Dr. Djoghlaf said: “The objective of the UN Convention
on Biodiversity lined up in the 1992 meeting has not been achieved
because there is not a single country that complied with the
treaty obligations to address the loss of biodiversity.”
Dr. Rodrigo Fuentes, executive director of the Asean Centre
for Biodiversity, said commitments of the regional bloc to
address biodiversity loss is crucial because three of the 17
megadiverse countries (nations rich in biodiversity) are Asean
members Philippines, Malaysia and Indonesia.
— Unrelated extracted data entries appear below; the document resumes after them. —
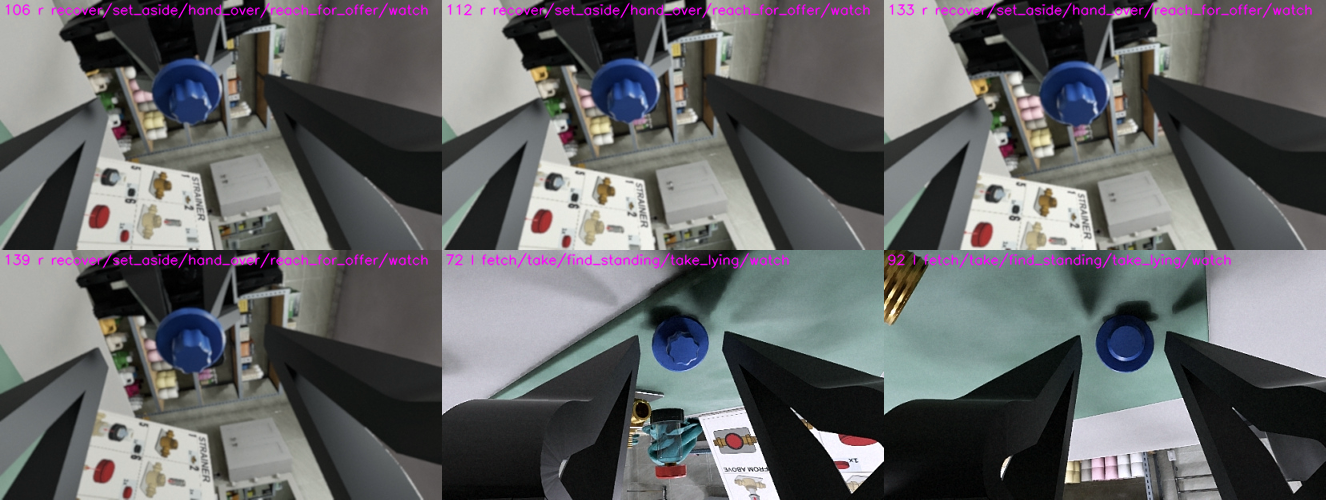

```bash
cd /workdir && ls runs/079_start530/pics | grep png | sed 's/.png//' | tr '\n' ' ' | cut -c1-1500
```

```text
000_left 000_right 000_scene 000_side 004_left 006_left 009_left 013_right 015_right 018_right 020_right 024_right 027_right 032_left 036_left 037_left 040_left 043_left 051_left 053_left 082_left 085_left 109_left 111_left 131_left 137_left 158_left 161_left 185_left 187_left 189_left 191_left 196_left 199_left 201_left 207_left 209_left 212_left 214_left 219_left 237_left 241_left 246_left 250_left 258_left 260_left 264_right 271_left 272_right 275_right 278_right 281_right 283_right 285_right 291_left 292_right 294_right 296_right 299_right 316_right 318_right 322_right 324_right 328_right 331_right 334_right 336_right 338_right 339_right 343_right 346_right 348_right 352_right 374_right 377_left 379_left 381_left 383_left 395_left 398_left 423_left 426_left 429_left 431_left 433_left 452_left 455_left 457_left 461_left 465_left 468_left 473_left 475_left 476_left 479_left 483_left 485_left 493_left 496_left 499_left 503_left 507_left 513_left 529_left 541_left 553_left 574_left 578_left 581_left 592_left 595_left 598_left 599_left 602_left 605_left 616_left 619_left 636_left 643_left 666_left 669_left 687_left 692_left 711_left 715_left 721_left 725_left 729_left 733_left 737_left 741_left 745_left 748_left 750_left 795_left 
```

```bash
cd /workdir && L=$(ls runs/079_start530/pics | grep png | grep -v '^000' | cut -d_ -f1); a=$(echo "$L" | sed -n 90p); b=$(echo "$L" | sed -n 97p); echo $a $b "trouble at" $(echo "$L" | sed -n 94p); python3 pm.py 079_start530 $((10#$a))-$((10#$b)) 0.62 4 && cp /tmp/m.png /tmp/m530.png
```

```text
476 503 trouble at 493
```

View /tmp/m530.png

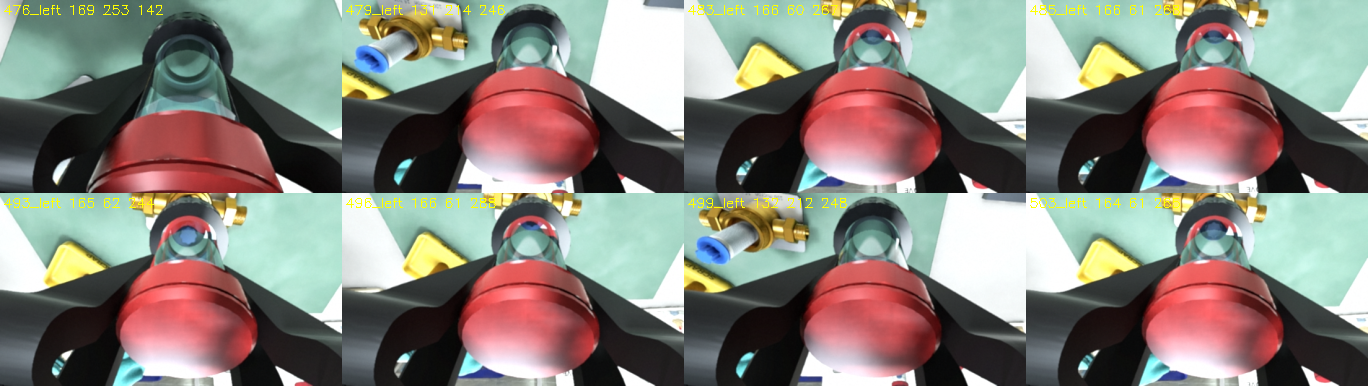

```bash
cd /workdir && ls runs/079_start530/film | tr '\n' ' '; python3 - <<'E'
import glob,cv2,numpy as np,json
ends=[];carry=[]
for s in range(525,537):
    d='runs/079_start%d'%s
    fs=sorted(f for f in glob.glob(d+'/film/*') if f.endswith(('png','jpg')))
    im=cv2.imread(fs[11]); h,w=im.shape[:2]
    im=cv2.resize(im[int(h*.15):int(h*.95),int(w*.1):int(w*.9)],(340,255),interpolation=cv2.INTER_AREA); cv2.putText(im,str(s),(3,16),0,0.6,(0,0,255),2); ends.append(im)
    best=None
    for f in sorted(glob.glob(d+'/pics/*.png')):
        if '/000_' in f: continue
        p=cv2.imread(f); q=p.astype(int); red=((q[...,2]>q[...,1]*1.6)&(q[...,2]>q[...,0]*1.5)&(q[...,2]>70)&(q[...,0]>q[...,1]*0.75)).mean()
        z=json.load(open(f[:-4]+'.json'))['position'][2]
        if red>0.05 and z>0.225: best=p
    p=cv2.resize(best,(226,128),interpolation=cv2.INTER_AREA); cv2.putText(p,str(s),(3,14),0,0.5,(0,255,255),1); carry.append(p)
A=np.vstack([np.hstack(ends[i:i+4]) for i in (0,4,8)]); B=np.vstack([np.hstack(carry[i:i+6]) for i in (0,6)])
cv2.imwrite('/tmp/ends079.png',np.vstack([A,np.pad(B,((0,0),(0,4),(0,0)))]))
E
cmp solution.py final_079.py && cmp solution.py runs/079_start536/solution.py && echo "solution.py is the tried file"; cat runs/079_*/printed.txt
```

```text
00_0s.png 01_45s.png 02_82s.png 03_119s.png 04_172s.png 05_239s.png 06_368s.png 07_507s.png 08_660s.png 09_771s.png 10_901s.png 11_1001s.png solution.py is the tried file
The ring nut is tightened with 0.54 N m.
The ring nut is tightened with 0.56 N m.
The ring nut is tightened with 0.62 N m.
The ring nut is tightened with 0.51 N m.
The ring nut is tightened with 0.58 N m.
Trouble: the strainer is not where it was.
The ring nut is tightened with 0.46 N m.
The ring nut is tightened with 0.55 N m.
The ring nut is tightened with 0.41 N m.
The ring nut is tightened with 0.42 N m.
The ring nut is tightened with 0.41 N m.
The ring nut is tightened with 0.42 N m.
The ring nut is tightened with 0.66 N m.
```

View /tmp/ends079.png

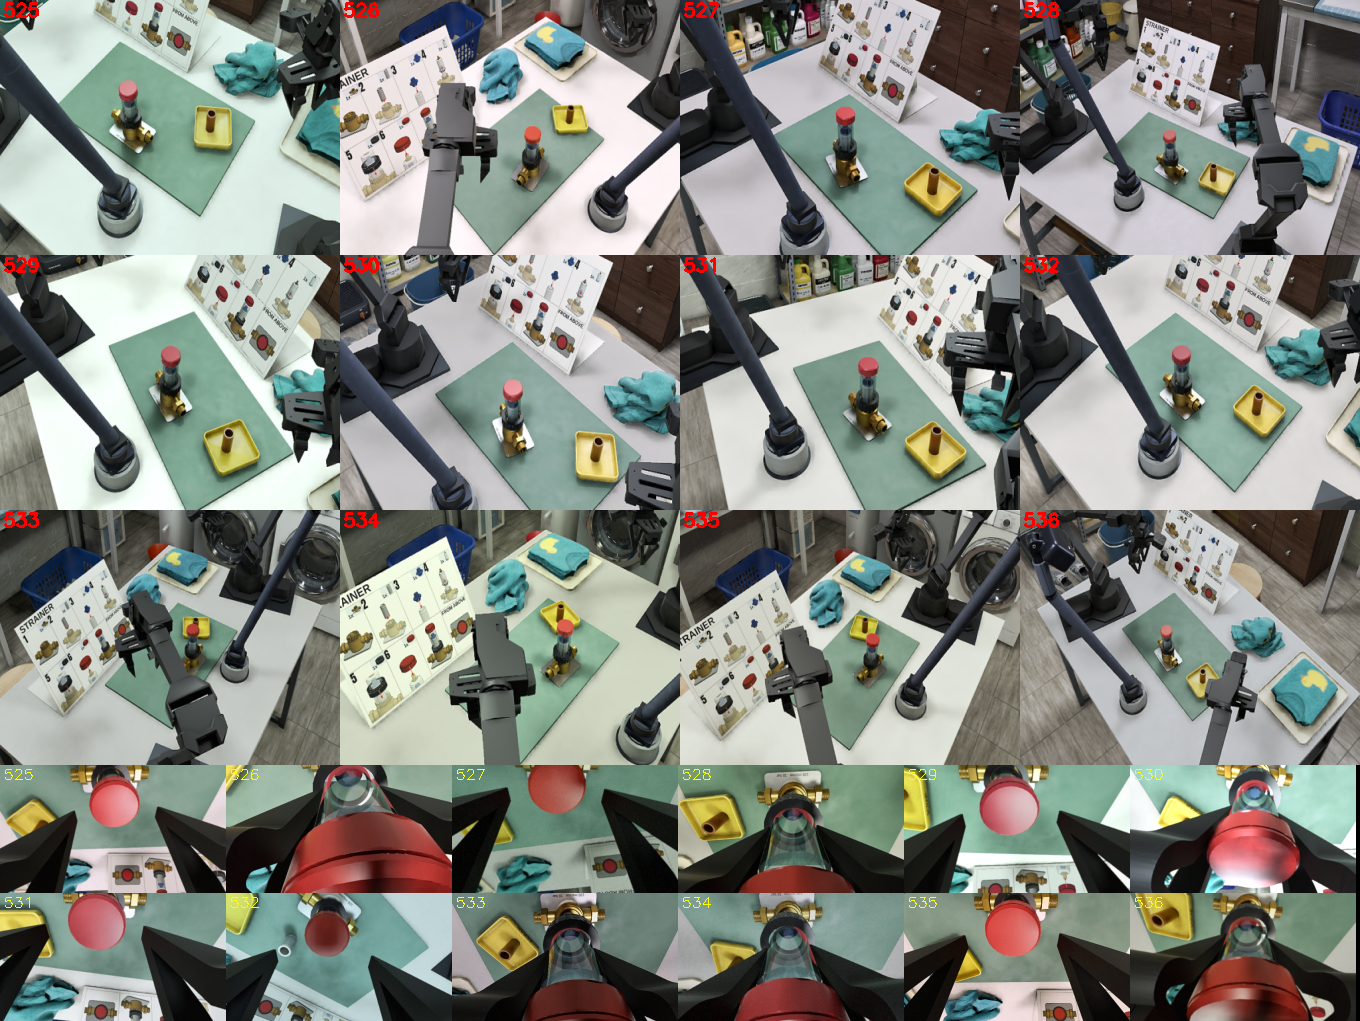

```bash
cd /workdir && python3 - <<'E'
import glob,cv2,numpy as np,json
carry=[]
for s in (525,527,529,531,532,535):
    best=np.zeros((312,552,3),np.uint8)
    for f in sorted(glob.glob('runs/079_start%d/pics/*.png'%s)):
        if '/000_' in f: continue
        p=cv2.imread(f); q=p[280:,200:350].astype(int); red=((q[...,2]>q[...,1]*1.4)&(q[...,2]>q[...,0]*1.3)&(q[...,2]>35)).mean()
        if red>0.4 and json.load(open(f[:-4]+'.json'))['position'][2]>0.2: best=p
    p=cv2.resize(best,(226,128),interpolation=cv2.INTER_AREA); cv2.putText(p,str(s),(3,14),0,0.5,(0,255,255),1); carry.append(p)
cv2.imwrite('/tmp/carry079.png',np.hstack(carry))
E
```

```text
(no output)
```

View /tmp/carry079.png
The Asean region, however, “has seven of the world’s
25 recognized biodiversity hotspots,” or countries with
critical losses in biodiversity.
Fuentes told the forum that Indonesia, Malaysia and the Philippines
are part of the Coral Triangle which is home of the world’s
most critical reef-building corals.
“(But) 80 percent of Southeast Asia’s coral reefs
are at risk due to destructive fishing practices and coral
bleaching,” he warned.
He listed deforestation as the top cause of massive biodiversity
loss, with over 10 million hectares in the region being lost
to forest fires from 1997-2006.
Fuentes said unsustainable logging practices and shifting
cultivation and agricultural expansion have also contributed
to the loss of biodiversity in the Asean.
Asean groups the Philippines, Indonesia, Malaysia, Thailand,
Brunei, Vietnam, Laos, Cambodia, Singapore and Burma/Myanmar.